Son 15, pero tienen una sola computadora, un pasillo que se usa como oficina y en días de lluvia o viento deben soportar el fuerte olor a cloacas. Desde 2012, los trabajadores de la Dirección de Discapacidad de la Provincia pasan ocho horas al día hacinados en un garage que está sobre una cámara séptica, sin siquiera sillas suficientes para sentarse. Ayer se declararon en “paro total” y anunciaron que seguirán las medidas hasta que los muden a un sitio más adecuado.
La dirección atiende a unos 300 vecinos de la ciudad que sufren discapacidad intelectual o alguna enfermedad terminal. En el pequeño garage, los asistentes sociales deben tomar los datos de quienes necesitan ayuda económica. “Como no hay lugar, hemos tenido que hacer entrevistas afuera debajo de un árbol”, contó Lorena Santos, una de las trabajadoras.
7 días tienen que esperar los empleados por un auto. Consiguieron un vehículo para ir a las casas de las personas discapacitadas, pero sólo está disponible un día a la semana. Piden mejorar el servicio.
La oficina queda en Elordi 942, al lado de la vivienda donde funciona la Jucaid.

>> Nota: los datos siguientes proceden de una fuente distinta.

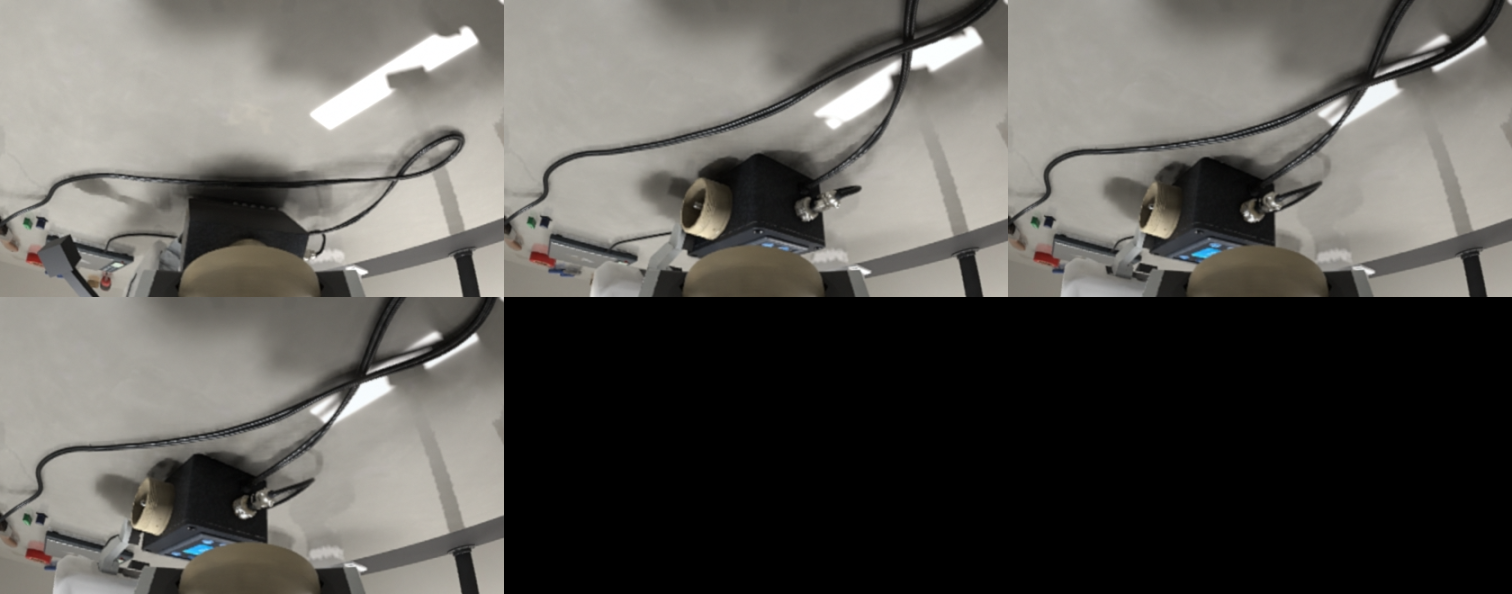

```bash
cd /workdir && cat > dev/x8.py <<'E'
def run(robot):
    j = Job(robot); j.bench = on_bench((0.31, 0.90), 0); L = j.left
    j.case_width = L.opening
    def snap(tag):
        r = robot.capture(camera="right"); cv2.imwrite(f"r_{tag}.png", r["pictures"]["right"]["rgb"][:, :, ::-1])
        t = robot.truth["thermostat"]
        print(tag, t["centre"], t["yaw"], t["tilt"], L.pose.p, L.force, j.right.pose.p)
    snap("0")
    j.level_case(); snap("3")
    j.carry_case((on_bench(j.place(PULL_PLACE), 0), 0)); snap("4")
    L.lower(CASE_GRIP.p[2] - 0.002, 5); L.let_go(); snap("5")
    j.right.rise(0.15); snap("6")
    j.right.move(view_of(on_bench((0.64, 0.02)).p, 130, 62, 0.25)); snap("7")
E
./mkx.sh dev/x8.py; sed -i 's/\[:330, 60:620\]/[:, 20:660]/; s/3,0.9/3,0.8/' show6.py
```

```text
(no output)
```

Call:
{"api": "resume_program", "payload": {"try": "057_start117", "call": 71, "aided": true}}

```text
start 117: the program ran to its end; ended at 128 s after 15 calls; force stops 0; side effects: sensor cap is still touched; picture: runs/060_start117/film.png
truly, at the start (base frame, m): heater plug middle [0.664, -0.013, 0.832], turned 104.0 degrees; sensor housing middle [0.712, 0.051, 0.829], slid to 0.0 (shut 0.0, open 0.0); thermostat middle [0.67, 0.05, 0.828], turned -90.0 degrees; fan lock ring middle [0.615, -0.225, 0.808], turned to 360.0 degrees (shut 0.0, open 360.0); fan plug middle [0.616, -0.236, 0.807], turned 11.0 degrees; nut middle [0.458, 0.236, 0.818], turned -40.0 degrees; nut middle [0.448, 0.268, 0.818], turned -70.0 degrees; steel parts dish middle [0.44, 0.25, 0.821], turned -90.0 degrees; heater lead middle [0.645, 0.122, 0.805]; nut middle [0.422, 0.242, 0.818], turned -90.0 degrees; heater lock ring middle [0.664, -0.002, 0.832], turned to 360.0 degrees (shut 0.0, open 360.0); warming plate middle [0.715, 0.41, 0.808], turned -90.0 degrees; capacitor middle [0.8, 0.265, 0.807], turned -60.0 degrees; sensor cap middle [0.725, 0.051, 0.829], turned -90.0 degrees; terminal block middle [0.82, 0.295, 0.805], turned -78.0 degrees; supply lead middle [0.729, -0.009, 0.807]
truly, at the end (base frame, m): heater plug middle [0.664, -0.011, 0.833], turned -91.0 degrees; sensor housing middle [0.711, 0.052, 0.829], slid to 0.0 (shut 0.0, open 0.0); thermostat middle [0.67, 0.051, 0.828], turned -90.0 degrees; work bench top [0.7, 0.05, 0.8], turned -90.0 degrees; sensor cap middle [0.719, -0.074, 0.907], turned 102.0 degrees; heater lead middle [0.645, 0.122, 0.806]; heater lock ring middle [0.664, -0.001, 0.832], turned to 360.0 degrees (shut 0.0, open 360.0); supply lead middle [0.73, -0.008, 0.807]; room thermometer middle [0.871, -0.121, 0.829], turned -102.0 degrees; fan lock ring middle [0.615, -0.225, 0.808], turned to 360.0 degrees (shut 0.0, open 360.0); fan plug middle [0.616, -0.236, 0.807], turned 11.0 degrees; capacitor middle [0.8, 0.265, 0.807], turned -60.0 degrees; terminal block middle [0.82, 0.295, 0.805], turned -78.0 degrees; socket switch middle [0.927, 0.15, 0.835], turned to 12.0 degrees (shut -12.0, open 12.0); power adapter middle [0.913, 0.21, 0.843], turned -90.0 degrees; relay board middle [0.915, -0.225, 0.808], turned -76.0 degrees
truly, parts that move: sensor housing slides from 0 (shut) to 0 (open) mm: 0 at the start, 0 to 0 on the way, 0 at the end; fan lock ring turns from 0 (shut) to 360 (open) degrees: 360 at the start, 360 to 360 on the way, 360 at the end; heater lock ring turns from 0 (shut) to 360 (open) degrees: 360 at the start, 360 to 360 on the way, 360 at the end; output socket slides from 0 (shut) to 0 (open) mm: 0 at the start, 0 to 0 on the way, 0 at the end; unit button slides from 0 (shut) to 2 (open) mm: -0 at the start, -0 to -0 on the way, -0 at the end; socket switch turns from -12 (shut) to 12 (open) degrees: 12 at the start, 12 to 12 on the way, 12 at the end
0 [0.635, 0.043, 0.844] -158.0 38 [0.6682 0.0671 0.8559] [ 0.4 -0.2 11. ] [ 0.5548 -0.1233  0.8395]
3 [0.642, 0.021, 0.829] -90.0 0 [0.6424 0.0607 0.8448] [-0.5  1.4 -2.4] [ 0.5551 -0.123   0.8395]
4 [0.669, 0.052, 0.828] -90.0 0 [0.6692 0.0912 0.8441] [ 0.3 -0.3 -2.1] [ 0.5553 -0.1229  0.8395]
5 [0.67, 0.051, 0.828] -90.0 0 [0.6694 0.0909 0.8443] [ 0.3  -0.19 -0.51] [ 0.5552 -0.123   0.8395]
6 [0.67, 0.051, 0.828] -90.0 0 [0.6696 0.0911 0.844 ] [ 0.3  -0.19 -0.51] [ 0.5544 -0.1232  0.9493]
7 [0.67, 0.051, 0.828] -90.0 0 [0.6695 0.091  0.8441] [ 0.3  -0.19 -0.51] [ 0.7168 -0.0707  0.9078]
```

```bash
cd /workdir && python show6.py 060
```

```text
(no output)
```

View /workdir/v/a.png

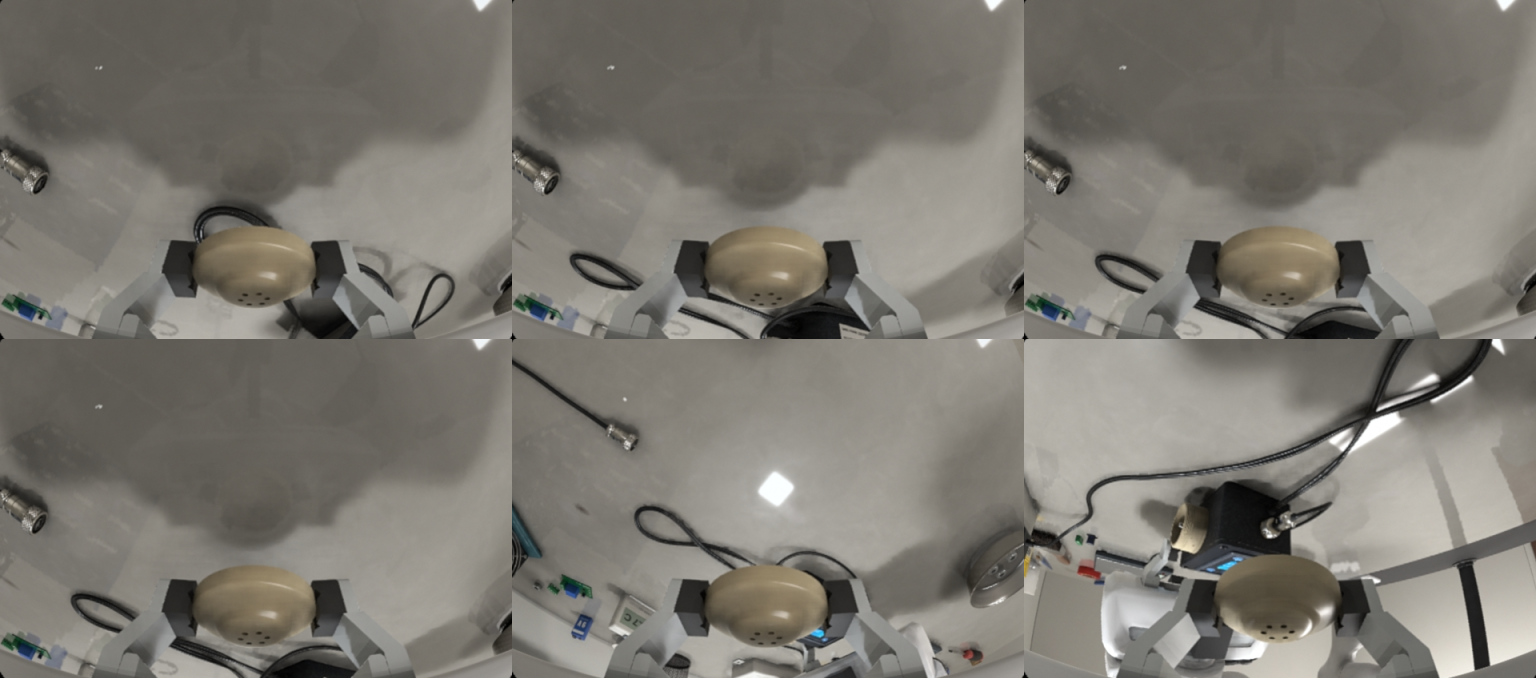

En un principio, quienes ocupan el inmueble mayor les permitían acceder a la cocina, pero ahora taparon el ingreso con un mueble.
Jorgelina, otra de las empleadas, contó que deben cruzar un patio trasero para usar un baño que hay dentro de un depósito. Añadió que “como la única oficina es también el pasillo, si la están usando, hay que esperar para ir”.
“Tampoco teníamos escritorios hasta que algunos trajeron de sus casas y, como hay una sola computadora, muchos se vienen con sus propias notebooks para poder trabajar”, agregó Romina Sánchez Faundes, otra de las asistentes.
Los empleados explicaron que enviaron numerosas notas pidiendo mejores condiciones edilicias y siempre les contestaron que no había presupuesto suficiente para darles una respuesta.